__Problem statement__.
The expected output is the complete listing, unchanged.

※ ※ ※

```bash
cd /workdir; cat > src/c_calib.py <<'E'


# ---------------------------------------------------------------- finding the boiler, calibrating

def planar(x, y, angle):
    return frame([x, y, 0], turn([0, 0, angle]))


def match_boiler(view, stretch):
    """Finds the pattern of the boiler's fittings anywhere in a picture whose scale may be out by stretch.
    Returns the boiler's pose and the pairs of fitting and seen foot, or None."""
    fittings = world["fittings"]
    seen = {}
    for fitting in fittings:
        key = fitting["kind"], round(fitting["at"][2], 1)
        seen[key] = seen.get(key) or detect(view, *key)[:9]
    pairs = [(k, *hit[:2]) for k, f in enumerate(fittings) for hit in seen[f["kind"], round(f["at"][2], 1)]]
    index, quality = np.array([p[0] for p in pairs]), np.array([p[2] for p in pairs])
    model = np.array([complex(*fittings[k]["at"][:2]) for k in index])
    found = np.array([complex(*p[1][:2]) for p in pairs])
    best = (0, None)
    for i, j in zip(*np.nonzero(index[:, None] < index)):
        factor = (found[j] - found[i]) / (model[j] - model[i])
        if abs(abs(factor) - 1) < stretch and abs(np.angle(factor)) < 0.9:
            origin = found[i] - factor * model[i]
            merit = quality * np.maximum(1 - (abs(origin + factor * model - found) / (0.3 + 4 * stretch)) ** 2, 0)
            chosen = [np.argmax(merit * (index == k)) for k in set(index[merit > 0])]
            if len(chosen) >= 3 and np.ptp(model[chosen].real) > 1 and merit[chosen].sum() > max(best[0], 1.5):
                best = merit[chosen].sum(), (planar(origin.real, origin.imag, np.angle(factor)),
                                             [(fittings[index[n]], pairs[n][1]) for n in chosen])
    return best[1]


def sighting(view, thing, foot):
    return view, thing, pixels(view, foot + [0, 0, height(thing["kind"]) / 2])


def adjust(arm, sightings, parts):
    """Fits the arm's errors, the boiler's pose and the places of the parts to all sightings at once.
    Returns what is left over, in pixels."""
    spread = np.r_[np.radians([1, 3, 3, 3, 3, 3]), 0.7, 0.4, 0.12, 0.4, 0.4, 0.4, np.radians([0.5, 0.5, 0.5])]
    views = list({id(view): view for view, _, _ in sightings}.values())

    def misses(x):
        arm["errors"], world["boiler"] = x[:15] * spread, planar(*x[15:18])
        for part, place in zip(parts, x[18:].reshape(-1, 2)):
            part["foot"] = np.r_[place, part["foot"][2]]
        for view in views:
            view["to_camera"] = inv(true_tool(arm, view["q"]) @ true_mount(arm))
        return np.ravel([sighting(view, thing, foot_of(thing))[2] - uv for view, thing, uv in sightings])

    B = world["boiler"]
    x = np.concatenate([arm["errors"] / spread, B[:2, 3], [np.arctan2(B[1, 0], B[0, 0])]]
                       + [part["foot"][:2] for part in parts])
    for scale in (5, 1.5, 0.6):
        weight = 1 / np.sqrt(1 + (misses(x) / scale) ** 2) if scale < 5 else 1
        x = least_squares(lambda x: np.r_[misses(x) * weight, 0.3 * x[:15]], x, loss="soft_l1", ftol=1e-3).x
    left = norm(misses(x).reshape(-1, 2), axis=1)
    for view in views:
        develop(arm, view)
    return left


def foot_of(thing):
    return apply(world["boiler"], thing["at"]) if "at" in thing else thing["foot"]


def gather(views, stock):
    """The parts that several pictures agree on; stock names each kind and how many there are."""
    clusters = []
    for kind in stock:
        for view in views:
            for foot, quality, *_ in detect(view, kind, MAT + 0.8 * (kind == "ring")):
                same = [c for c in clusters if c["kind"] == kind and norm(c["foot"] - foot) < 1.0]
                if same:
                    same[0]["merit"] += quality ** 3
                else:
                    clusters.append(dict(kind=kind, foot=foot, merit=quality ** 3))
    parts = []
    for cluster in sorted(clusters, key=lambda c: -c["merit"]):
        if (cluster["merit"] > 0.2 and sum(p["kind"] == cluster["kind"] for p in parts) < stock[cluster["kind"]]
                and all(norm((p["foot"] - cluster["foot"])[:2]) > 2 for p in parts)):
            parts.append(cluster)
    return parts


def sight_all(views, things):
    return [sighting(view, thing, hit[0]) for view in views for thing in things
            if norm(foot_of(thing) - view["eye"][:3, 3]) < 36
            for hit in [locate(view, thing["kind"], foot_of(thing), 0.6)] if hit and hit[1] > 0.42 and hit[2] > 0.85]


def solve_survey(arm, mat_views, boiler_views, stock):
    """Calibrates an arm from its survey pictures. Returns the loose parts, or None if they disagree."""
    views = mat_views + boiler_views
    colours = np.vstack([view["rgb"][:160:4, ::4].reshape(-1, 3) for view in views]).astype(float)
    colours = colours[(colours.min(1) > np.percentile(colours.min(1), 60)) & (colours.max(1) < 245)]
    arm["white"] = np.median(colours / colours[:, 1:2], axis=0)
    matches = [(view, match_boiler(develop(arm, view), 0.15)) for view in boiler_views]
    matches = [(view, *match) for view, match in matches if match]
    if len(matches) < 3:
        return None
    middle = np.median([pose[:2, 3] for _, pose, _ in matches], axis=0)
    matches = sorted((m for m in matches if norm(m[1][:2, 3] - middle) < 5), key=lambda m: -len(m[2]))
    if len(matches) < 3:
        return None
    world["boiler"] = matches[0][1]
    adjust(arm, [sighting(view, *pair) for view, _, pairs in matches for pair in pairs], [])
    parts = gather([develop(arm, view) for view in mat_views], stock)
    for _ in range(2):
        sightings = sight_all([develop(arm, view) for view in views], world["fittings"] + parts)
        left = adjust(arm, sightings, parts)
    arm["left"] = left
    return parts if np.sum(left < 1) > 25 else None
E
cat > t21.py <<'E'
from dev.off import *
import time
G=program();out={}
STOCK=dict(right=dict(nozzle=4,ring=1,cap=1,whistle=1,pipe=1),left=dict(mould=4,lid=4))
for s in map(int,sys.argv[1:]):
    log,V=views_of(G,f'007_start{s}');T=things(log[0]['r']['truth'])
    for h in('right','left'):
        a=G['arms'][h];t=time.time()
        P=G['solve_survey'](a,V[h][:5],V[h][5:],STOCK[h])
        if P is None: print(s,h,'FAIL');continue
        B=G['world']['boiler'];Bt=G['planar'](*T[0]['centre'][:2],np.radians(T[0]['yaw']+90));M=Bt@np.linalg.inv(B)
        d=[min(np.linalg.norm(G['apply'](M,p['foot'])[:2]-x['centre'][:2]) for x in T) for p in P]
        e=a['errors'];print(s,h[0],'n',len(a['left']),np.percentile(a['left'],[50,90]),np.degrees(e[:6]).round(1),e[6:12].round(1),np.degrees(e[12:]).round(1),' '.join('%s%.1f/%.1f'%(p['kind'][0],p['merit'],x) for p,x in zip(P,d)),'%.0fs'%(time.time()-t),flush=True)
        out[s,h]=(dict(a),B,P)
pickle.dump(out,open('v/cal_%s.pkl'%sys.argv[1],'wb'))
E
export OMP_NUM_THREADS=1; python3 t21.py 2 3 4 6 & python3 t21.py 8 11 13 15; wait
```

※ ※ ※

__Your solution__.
```bash
cd /workdir; cat > src/c_calib.py <<'E'


# ---------------------------------------------------------------- finding the boiler, calibrating

def planar(x, y, angle):
    return frame([x, y, 0], turn([0, 0, angle]))


def match_boiler(view, stretch):
    """Finds the pattern of the boiler's fittings anywhere in a picture whose scale may be out by stretch.
    Returns the boiler's pose and the pairs of fitting and seen foot, or None."""
    fittings = world["fittings"]
    seen = {}
    for fitting in fittings:
        key = fitting["kind"], round(fitting["at"][2], 1)
        seen[key] = seen.get(key) or detect(view, *key)[:9]
    pairs = [(k, *hit[:2]) for k, f in enumerate(fittings) for hit in seen[f["kind"], round(f["at"][2], 1)]]
    index, quality = np.array([p[0] for p in pairs]), np.array([p[2] for p in pairs])
    model = np.array([complex(*fittings[k]["at"][:2]) for k in index])
    found = np.array([complex(*p[1][:2]) for p in pairs])
    best = (0, None)
    for i, j in zip(*np.nonzero(index[:, None] < index)):
        factor = (found[j] - found[i]) / (model[j] - model[i])
        if abs(abs(factor) - 1) < stretch and abs(np.angle(factor)) < 0.9:
            origin = found[i] - factor * model[i]
            merit = quality * np.maximum(1 - (abs(origin + factor * model - found) / (0.3 + 4 * stretch)) ** 2, 0)
            chosen = [np.argmax(merit * (index == k)) for k in set(index[merit > 0])]
            if len(chosen) >= 3 and np.ptp(model[chosen].real) > 1 and merit[chosen].sum() > max(best[0], 1.5):
                best = merit[chosen].sum(), (planar(origin.real, origin.imag, np.angle(factor)),
                                             [(fittings[index[n]], pairs[n][1]) for n in chosen])
    return best[1]


def sighting(view, thing, foot):
    return view, thing, pixels(view, foot + [0, 0, height(thing["kind"]) / 2])


def adjust(arm, sightings, parts):
    """Fits the arm's errors, the boiler's pose and the places of the parts to all sightings at once.
    Returns what is left over, in pixels."""
    spread = np.r_[np.radians([1, 3, 3, 3, 3, 3]), 0.7, 0.4, 0.12, 0.4, 0.4, 0.4, np.radians([0.5, 0.5, 0.5])]
    views = list({id(view): view for view, _, _ in sightings}.values())

    def misses(x):
        arm["errors"], world["boiler"] = x[:15] * spread, planar(*x[15:18])
        for part, place in zip(parts, x[18:].reshape(-1, 2)):
            part["foot"] = np.r_[place, part["foot"][2]]
        for view in views:
            view["to_camera"] = inv(true_tool(arm, view["q"]) @ true_mount(arm))
        return np.ravel([sighting(view, thing, foot_of(thing))[2] - uv for view, thing, uv in sightings])

    B = world["boiler"]
    x = np.concatenate([arm["errors"] / spread, B[:2, 3], [np.arctan2(B[1, 0], B[0, 0])]]
                       + [part["foot"][:2] for part in parts])
    for scale in (5, 1.5, 0.6):
        weight = 1 / np.sqrt(1 + (misses(x) / scale) ** 2) if scale < 5 else 1
        x = least_squares(lambda x: np.r_[misses(x) * weight, 0.3 * x[:15]], x, loss="soft_l1", ftol=1e-3).x
    left = norm(misses(x).reshape(-1, 2), axis=1)
    for view in views:
        develop(arm, view)
    return left


def foot_of(thing):
    return apply(world["boiler"], thing["at"]) if "at" in thing else thing["foot"]


def gather(views, stock):
    """The parts that several pictures agree on; stock names each kind and how many there are."""
    clusters = []
    for kind in stock:
        for view in views:
            for foot, quality, *_ in detect(view, kind, MAT + 0.8 * (kind == "ring")):
                same = [c for c in clusters if c["kind"] == kind and norm(c["foot"] - foot) < 1.0]
                if same:
                    same[0]["merit"] += quality ** 3
                else:
                    clusters.append(dict(kind=kind, foot=foot, merit=quality ** 3))
    parts = []
    for cluster in sorted(clusters, key=lambda c: -c["merit"]):
        if (cluster["merit"] > 0.2 and sum(p["kind"] == cluster["kind"] for p in parts) < stock[cluster["kind"]]
                and all(norm((p["foot"] - cluster["foot"])[:2]) > 2 for p in parts)):
            parts.append(cluster)
    return parts


def sight_all(views, things):
    return [sighting(view, thing, hit[0]) for view in views for thing in things
            if norm(foot_of(thing) - view["eye"][:3, 3]) < 36
            for hit in [locate(view, thing["kind"], foot_of(thing), 0.6)] if hit and hit[1] > 0.42 and hit[2] > 0.85]


def solve_survey(arm, mat_views, boiler_views, stock):
    """Calibrates an arm from its survey pictures. Returns the loose parts, or None if they disagree."""
    views = mat_views + boiler_views
    colours = np.vstack([view["rgb"][:160:4, ::4].reshape(-1, 3) for view in views]).astype(float)
    colours = colours[(colours.min(1) > np.percentile(colours.min(1), 60)) & (colours.max(1) < 245)]
    arm["white"] = np.median(colours / colours[:, 1:2], axis=0)
    matches = [(view, match_boiler(develop(arm, view), 0.15)) for view in boiler_views]
    matches = [(view, *match) for view, match in matches if match]
    if len(matches) < 3:
        return None
    middle = np.median([pose[:2, 3] for _, pose, _ in matches], axis=0)
    matches = sorted((m for m in matches if norm(m[1][:2, 3] - middle) < 5), key=lambda m: -len(m[2]))
    if len(matches) < 3:
        return None
    world["boiler"] = matches[0][1]
    adjust(arm, [sighting(view, *pair) for view, _, pairs in matches for pair in pairs], [])
    parts = gather([develop(arm, view) for view in mat_views], stock)
    for _ in range(2):
        sightings = sight_all([develop(arm, view) for view in views], world["fittings"] + parts)
        left = adjust(arm, sightings, parts)
    arm["left"] = left
    return parts if np.sum(left < 1) > 25 else None
E
cat > t21.py <<'E'
from dev.off import *
import time
G=program();out={}
STOCK=dict(right=dict(nozzle=4,ring=1,cap=1,whistle=1,pipe=1),left=dict(mould=4,lid=4))
for s in map(int,sys.argv[1:]):
    log,V=views_of(G,f'007_start{s}');T=things(log[0]['r']['truth'])
    for h in('right','left'):
        a=G['arms'][h];t=time.time()
        P=G['solve_survey'](a,V[h][:5],V[h][5:],STOCK[h])
        if P is None: print(s,h,'FAIL');continue
        B=G['world']['boiler'];Bt=G['planar'](*T[0]['centre'][:2],np.radians(T[0]['yaw']+90));M=Bt@np.linalg.inv(B)
        d=[min(np.linalg.norm(G['apply'](M,p['foot'])[:2]-x['centre'][:2]) for x in T) for p in P]
        e=a['errors'];print(s,h[0],'n',len(a['left']),np.percentile(a['left'],[50,90]),np.degrees(e[:6]).round(1),e[6:12].round(1),np.degrees(e[12:]).round(1),' '.join('%s%.1f/%.1f'%(p['kind'][0],p['merit'],x) for p,x in zip(P,d)),'%.0fs'%(time.time()-t),flush=True)
        out[s,h]=(dict(a),B,P)
pickle.dump(out,open('v/cal_%s.pkl'%sys.argv[1],'wb'))
E
export OMP_NUM_THREADS=1; python3 t21.py 2 3 4 6 & python3 t21.py 8 11 13 15; wait
```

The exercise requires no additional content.